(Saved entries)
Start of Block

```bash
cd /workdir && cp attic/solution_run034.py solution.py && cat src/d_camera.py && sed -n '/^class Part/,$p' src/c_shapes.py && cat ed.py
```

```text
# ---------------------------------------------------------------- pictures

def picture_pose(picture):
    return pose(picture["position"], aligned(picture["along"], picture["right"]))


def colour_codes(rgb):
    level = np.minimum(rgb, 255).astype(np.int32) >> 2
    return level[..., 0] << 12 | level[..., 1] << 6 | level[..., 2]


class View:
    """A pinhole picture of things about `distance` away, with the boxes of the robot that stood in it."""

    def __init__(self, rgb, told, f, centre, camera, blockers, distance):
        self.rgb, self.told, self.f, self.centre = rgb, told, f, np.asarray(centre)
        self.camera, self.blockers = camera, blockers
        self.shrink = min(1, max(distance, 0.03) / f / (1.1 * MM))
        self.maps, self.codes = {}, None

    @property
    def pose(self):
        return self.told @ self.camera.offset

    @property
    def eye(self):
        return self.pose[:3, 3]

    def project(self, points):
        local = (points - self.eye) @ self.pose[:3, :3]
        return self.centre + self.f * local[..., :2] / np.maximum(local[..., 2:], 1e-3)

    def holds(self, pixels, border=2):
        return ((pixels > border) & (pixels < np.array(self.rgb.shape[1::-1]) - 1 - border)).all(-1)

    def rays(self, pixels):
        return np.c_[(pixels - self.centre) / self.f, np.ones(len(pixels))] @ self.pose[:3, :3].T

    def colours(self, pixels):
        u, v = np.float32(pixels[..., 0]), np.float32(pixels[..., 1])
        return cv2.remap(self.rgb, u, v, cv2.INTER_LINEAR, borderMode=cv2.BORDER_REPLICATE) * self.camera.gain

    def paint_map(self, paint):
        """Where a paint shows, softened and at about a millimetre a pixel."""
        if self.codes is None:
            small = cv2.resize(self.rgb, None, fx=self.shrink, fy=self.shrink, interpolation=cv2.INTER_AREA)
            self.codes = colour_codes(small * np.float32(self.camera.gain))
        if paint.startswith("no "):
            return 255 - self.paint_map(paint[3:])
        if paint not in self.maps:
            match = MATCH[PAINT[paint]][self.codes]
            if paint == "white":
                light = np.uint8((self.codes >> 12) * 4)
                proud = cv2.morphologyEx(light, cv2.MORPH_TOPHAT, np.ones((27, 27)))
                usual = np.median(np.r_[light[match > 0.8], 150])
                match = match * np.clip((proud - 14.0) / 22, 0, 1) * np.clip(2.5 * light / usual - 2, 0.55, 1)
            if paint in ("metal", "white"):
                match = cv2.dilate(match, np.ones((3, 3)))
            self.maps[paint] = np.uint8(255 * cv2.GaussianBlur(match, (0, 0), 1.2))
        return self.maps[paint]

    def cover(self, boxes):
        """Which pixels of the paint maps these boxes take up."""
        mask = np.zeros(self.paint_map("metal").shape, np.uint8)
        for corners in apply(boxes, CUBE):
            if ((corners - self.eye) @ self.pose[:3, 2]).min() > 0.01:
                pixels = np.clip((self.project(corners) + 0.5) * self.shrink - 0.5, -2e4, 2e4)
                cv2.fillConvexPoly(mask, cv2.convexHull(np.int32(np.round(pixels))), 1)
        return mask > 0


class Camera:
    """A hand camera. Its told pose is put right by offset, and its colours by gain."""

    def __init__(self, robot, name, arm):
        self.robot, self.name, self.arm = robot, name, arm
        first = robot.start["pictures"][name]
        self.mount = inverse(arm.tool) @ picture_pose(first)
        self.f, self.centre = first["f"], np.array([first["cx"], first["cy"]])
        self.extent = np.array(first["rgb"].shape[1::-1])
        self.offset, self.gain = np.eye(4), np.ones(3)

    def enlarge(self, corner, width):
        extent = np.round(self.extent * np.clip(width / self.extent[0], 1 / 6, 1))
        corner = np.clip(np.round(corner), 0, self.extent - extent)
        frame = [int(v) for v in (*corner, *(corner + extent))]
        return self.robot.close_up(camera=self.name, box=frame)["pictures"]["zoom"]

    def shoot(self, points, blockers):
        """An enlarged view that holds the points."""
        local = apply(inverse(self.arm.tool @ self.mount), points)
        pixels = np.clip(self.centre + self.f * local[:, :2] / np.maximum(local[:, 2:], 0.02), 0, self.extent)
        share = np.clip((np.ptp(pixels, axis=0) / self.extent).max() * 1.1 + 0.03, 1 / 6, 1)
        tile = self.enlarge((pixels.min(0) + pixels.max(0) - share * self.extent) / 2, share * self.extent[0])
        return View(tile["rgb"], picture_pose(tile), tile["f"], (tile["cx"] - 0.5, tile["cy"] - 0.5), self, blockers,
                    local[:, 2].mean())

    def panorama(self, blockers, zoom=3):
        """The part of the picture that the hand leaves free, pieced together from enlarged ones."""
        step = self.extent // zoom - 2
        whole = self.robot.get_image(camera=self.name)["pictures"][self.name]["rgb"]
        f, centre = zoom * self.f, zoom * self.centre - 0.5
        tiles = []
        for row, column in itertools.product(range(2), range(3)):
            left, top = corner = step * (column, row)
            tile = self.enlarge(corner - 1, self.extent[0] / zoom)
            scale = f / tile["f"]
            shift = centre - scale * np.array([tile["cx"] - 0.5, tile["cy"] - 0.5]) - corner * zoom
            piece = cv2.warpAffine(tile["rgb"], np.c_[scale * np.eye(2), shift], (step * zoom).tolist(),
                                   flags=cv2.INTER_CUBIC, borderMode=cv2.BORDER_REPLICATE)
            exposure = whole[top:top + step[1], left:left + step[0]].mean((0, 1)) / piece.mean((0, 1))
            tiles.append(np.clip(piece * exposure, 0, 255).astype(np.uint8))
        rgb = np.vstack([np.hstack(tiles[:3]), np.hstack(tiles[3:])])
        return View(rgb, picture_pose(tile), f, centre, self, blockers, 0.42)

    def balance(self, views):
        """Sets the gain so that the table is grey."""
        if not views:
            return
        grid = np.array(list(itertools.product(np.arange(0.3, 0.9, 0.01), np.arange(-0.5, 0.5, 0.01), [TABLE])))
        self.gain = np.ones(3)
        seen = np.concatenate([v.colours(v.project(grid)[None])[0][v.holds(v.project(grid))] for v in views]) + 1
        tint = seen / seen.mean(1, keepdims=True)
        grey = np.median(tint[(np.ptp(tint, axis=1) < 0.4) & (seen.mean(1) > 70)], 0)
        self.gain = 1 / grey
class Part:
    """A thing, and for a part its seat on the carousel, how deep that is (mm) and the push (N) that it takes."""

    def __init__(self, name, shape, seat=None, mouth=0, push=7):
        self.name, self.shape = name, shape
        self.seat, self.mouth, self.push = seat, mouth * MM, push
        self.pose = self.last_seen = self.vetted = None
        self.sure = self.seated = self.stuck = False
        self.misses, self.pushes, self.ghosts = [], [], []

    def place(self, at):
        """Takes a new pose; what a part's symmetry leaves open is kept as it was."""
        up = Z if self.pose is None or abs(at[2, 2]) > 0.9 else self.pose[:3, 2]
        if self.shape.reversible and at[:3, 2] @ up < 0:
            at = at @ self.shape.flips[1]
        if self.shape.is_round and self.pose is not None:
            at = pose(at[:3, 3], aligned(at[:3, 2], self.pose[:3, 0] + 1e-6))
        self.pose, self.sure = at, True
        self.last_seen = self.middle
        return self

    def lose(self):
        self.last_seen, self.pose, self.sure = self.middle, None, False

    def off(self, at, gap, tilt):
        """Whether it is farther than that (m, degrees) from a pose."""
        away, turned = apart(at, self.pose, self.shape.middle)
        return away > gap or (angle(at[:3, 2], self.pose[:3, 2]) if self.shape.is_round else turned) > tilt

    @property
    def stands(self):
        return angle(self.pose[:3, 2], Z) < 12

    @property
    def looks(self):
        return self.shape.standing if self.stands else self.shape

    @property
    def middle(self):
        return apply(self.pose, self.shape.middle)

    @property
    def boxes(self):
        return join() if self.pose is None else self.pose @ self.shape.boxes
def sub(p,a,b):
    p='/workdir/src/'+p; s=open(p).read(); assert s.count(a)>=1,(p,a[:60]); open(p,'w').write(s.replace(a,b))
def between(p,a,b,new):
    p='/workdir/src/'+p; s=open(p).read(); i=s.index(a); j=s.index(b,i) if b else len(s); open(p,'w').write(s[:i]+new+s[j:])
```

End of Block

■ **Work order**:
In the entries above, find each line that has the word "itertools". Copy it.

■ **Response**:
        for row, column in itertools.product(range(2), range(3)):
        grid = np.array(list(itertools.product(np.arange(0.3, 0.9, 0.01), np.arange(-0.5, 0.5, 0.01), [TABLE])))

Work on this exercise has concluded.